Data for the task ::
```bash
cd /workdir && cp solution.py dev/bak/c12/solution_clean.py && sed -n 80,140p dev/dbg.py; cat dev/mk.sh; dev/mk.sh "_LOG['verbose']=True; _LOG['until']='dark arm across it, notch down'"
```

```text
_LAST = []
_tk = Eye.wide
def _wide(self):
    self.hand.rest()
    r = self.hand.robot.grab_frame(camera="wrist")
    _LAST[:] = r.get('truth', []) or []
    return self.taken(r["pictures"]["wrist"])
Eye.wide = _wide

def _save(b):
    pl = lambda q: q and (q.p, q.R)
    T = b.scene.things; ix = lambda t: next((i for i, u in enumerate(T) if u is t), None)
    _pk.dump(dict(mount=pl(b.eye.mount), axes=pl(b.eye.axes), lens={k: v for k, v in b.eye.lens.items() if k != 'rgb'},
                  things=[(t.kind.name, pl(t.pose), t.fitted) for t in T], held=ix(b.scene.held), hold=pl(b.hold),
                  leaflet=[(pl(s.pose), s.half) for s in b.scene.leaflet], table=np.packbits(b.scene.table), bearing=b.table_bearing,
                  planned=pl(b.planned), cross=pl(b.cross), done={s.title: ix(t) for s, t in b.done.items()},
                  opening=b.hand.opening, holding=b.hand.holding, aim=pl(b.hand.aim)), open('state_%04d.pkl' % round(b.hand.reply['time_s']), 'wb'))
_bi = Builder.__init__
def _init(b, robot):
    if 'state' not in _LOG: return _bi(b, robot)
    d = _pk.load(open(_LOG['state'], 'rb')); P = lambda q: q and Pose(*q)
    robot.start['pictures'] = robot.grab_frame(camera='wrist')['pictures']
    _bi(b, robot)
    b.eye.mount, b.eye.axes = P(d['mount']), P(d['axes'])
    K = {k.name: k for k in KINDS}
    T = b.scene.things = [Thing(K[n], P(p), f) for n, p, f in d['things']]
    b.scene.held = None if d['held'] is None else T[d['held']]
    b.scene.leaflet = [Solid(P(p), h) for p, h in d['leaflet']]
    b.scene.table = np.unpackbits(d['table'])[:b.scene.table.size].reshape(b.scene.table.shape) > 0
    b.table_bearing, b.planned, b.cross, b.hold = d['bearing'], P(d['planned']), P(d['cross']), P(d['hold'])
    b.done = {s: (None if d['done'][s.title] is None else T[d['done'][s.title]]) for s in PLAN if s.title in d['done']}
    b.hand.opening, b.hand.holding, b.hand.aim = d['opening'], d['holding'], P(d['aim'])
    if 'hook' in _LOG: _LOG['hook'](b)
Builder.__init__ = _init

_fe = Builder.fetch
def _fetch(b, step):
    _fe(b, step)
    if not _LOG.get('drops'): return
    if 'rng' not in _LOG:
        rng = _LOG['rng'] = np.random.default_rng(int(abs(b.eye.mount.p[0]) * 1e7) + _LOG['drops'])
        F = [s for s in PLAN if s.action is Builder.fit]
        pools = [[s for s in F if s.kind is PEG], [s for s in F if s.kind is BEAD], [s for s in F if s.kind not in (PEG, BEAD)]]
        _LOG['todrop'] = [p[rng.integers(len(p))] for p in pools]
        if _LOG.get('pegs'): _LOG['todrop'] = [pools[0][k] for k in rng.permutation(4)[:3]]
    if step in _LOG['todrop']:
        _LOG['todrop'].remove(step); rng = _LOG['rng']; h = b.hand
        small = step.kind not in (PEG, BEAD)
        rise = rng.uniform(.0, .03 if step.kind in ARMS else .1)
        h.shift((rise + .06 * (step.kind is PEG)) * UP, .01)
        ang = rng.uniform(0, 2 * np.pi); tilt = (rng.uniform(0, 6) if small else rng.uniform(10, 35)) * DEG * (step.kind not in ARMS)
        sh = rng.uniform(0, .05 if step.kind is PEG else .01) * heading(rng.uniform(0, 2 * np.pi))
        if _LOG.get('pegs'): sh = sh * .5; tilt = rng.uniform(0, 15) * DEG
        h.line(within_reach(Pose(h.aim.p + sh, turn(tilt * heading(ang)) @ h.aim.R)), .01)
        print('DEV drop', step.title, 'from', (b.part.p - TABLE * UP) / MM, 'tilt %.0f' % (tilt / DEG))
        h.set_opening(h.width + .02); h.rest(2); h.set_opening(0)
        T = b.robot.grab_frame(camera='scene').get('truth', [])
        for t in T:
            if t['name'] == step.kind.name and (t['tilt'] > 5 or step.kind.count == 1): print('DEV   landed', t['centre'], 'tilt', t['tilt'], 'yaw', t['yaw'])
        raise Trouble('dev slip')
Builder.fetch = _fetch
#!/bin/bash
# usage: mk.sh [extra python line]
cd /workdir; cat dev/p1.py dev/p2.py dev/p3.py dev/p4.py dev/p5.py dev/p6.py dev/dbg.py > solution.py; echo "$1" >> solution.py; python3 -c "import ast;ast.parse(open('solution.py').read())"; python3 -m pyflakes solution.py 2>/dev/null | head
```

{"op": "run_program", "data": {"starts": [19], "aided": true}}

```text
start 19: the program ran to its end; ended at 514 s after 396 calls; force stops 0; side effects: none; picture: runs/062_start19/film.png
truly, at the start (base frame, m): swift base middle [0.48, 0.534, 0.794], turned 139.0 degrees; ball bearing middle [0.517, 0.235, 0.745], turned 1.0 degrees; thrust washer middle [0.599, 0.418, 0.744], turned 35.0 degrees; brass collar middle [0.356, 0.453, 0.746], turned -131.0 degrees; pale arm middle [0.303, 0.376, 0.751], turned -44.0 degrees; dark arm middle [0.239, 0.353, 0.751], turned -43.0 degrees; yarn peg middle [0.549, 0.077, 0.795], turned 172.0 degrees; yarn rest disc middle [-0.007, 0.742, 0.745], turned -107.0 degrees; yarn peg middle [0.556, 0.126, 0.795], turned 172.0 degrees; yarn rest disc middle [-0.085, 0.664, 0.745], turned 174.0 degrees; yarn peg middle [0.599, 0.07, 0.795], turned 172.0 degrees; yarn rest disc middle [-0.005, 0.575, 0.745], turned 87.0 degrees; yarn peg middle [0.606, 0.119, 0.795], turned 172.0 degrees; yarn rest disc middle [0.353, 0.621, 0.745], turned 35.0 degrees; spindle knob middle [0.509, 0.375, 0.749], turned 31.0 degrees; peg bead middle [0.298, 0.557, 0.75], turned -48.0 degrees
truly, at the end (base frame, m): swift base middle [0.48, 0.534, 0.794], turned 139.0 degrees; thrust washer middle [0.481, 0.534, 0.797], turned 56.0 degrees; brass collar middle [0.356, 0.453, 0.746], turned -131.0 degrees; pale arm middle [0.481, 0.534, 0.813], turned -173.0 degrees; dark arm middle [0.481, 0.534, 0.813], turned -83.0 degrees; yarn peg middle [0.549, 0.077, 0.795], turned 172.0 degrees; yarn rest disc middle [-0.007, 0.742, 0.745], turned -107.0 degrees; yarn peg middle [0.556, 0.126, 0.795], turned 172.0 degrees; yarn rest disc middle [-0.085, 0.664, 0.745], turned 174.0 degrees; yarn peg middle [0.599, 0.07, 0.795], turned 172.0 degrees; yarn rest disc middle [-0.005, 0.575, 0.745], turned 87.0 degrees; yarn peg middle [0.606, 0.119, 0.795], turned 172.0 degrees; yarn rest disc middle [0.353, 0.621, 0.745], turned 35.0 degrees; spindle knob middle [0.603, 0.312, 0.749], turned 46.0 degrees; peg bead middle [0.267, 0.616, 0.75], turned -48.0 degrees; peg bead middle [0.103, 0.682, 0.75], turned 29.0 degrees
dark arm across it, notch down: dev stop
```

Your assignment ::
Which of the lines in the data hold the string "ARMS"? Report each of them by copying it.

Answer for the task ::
        rise = rng.uniform(.0, .03 if step.kind in ARMS else .1)
        ang = rng.uniform(0, 2 * np.pi); tilt = (rng.uniform(0, 6) if small else rng.uniform(10, 35)) * DEG * (step.kind not in ARMS)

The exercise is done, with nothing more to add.